At the class, I breathed. I tried to root my body on my yoga mat, to let the ground cradle me like I so often cradled my son. In between surrendering to gravity, my mind wondered how my son was. If he was screaming. If he would take the bottle. If he would nap. During the closing shavasana, I felt the sharp zing of my milk letting down. In those days, I rarely went an hour without nursing.
I kept attending yoga classes, though I’d often return home afterwards to a sobbing child and a frustrated husband. The classes were a small burst of freedom, but it wasn’t enough. I fantasized about the day Max would start kindergarten, the day’s hours stretching ahead, all mine. But kindergarten was still years away. Between working so hard to meet my son’s high needs, and my inability to take care of my own, I felt withered.
When my son was twenty months old, we discovered that my husband’s work would subsidize part-time child care. We enrolled Max two days a week in a nearby daycare. The guilt I felt was expansive. I had wanted children, badly. So why did I so need to be away from my son? And how dare I ask other people to care for him two days a week when I wasn’t going to be filling all of that time with paid work? When I might use some of it to go to a yoga class or do laundry or lug my laptop to a coffee shop and write?

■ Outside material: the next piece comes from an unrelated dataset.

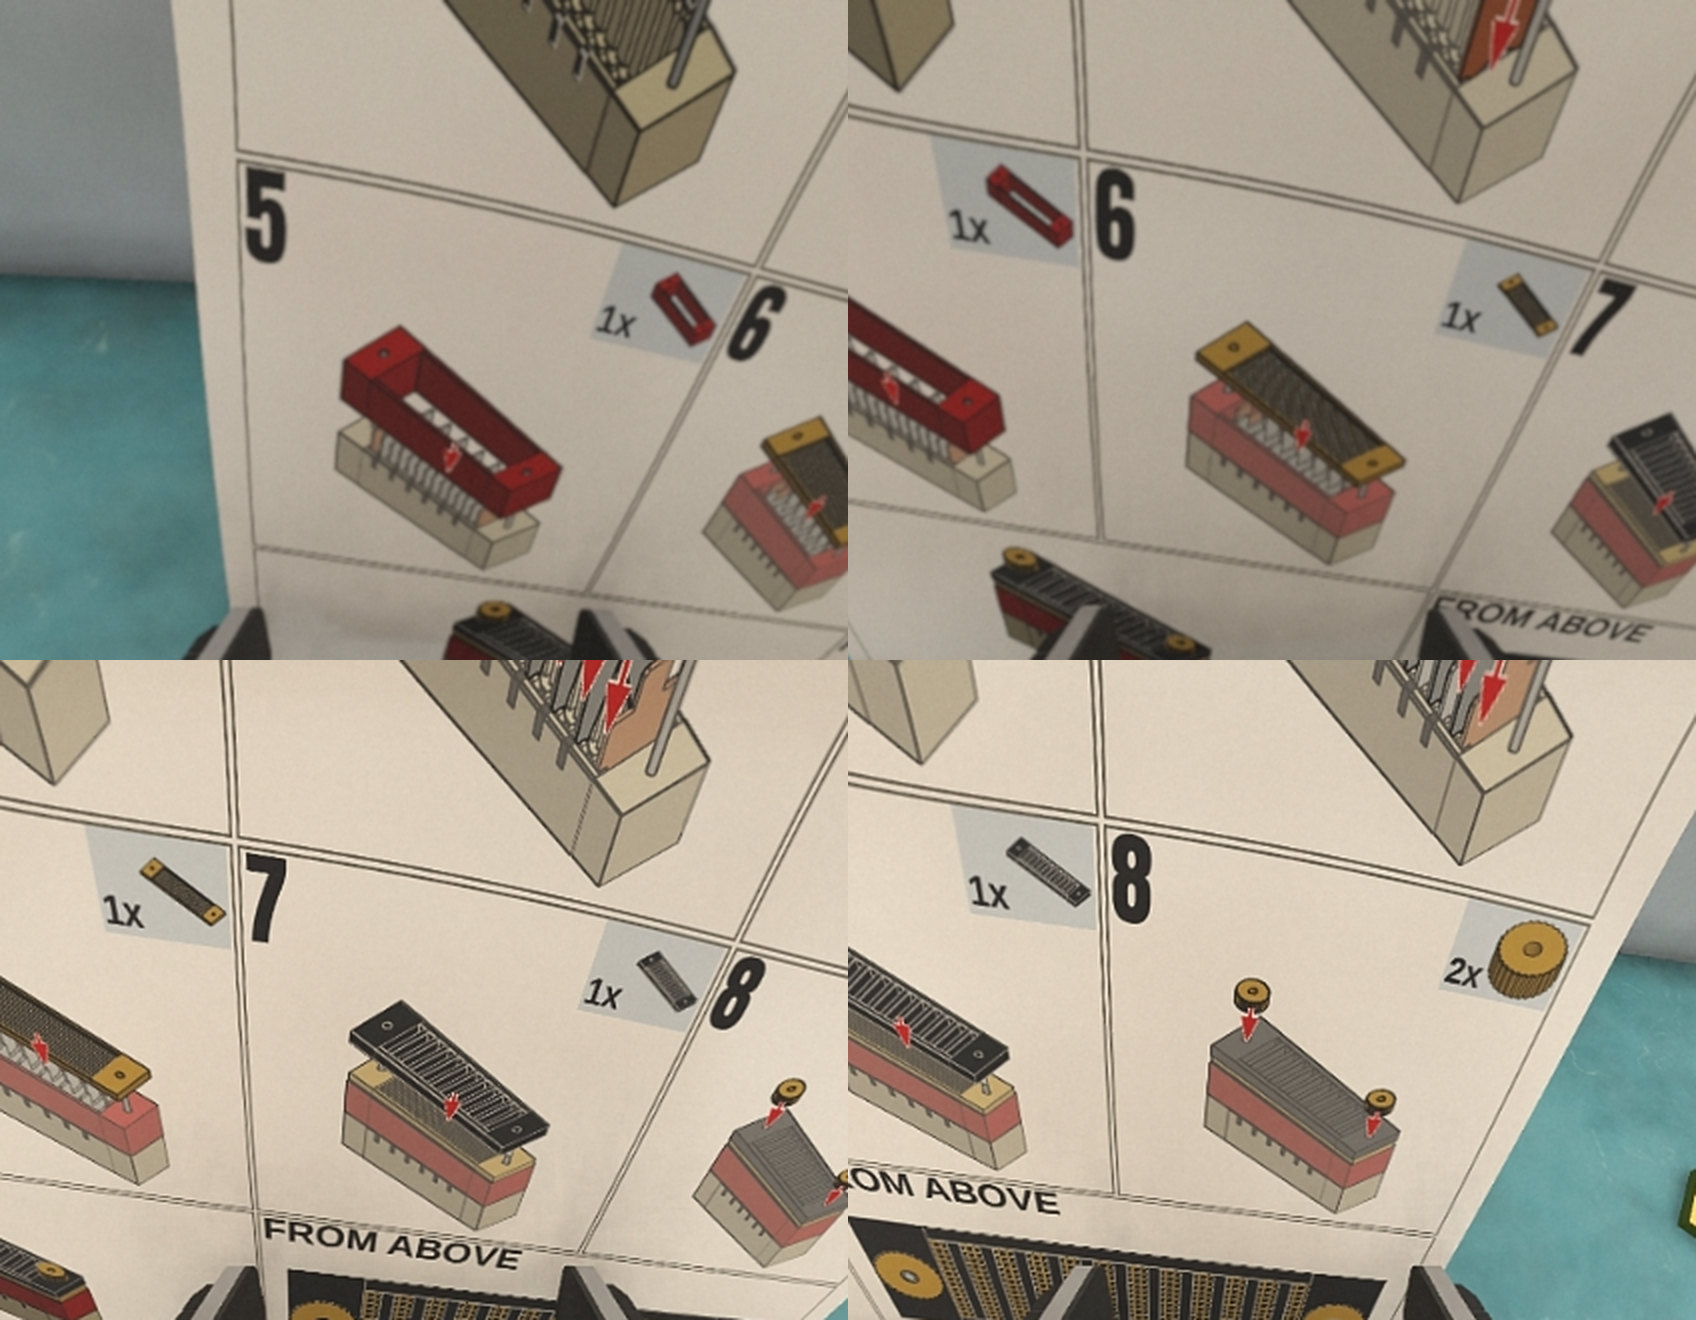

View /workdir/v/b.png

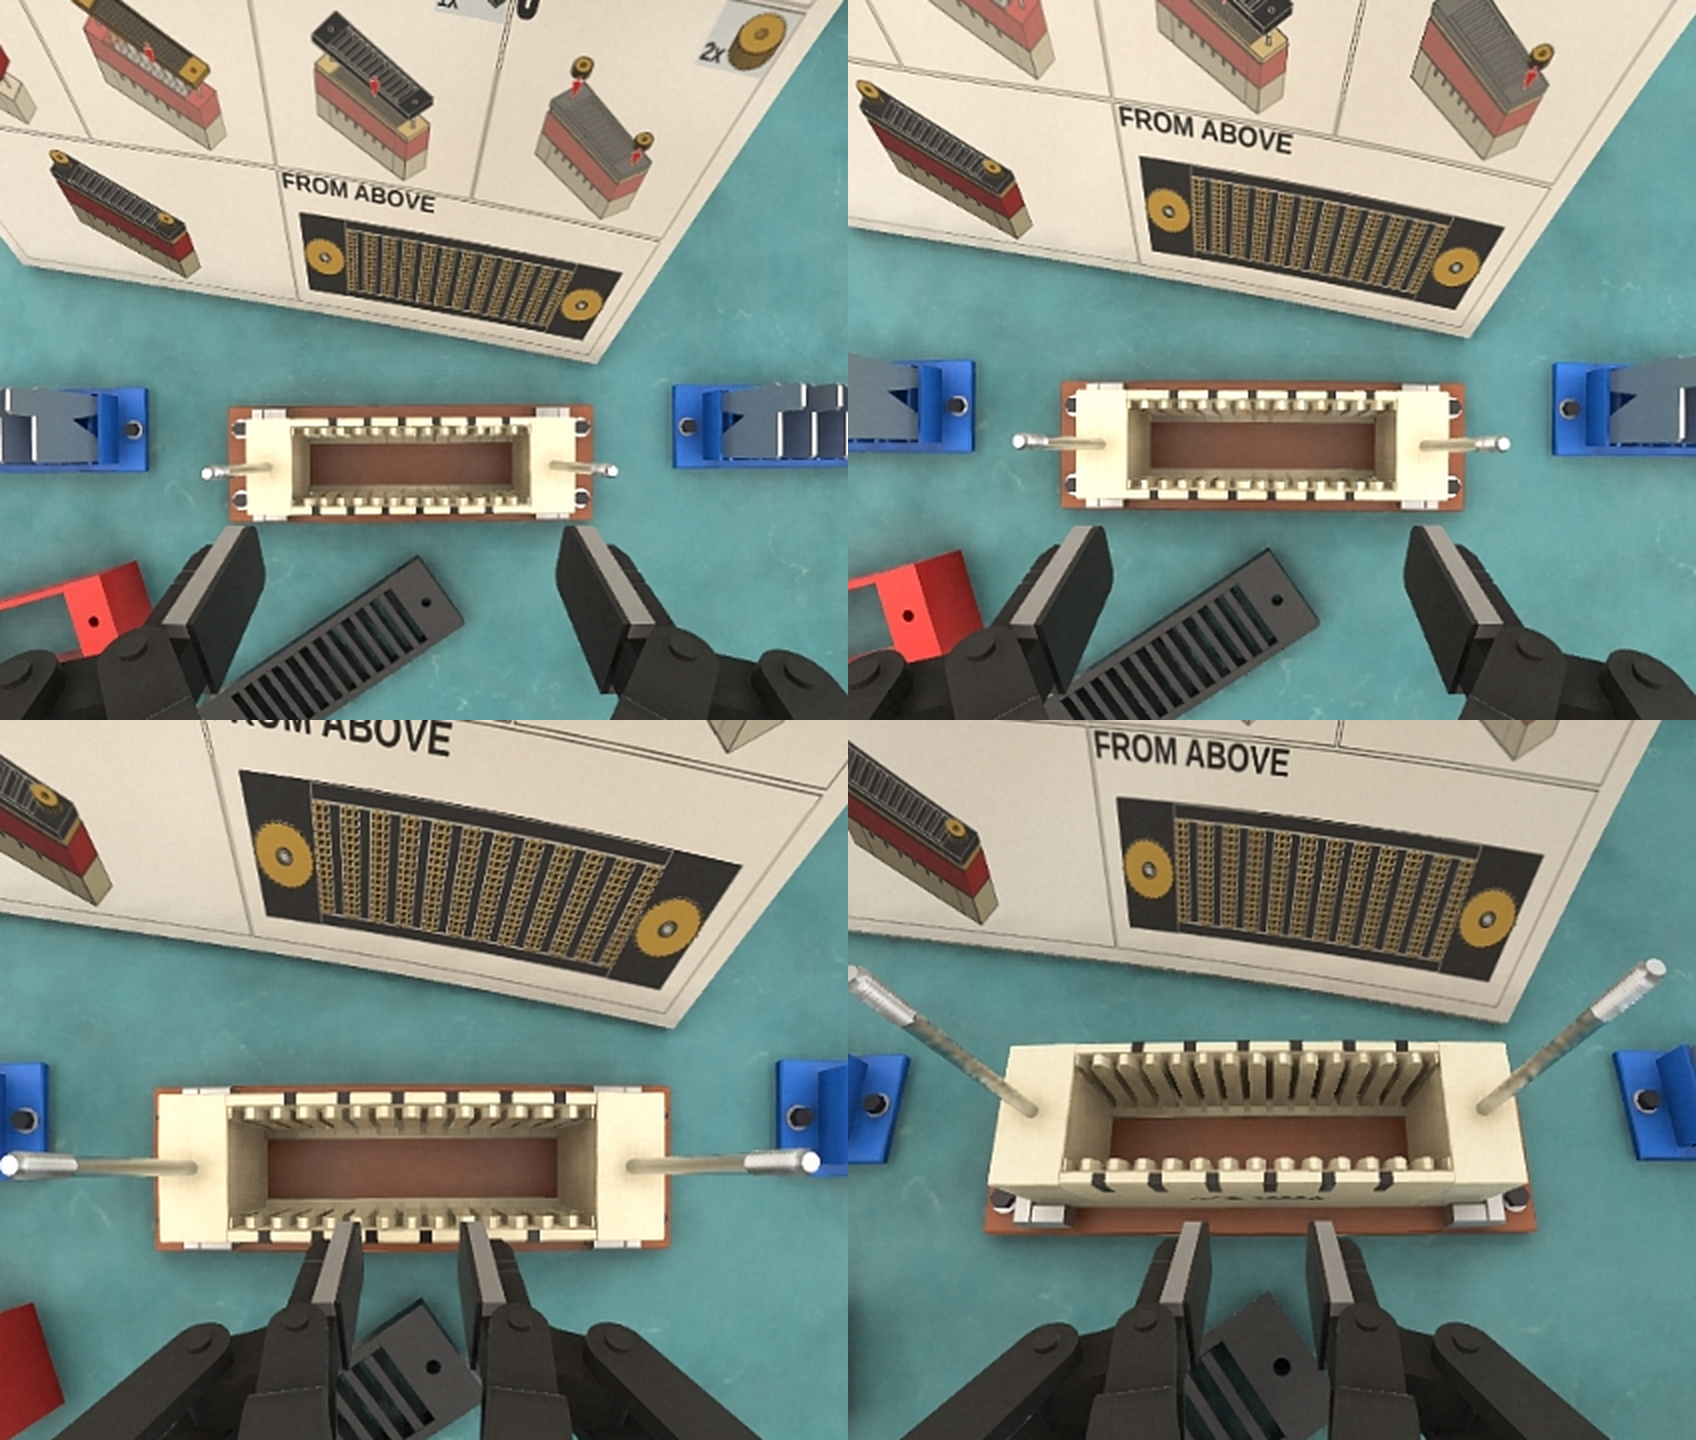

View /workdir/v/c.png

My guilt was huge, but my need for a break was bigger. When I dropped my son off that first day, I came home, melted onto the couch and cried. When I finally peeled myself off the couch, I wrote Max a letter. In my home, alone, all I could hear was the hum of electricity. For the next several hours, my body was all mine. I felt guilty and blissful, free and lost.
With time, the guilt shrunk.
I hate that as a mother, I felt like I had to choose between caring for my child and caring for myself. Because really, I can choose both. I can teach my kids—by example, which is perhaps the most potent way of teaching—that they are worthy of listening to their own needs. To the quiet, still voice that might tell them they need a break. That they need to lie on a yoga mat and sink deep into their own body and breath. To wander through a cemetery, alone, slow enough to read the names on the gravestones. To sit down and write about how they’re feeling, or to surrender to sweet sleep for an hour.
Maybe you don’t need to hear this. Maybe you are a working mother who longs to be home with her kids but needs the paycheck. Or a stay-at-home mother dreading your child’s first day of kindergarten. Or a home schooling mom who finds that the daily tasks of child-rearing light you up from the inside out. I honor you. We are, like all humans, all mothers, the same but different.
When I take good care of myself, I am more present for my babies. I can play air guitar with my son and orchestrate dance parties to Footloose. And when I don’t take care of myself, I’m a stringy, soggy, limp wash rag of a mother. Slowly, over the years, I have been able to add more and more self-care back into my life. To come back to myself and meet my own needs.
Over time, I learned that there was nothing wrong with my son. He just happens to be a lot like me.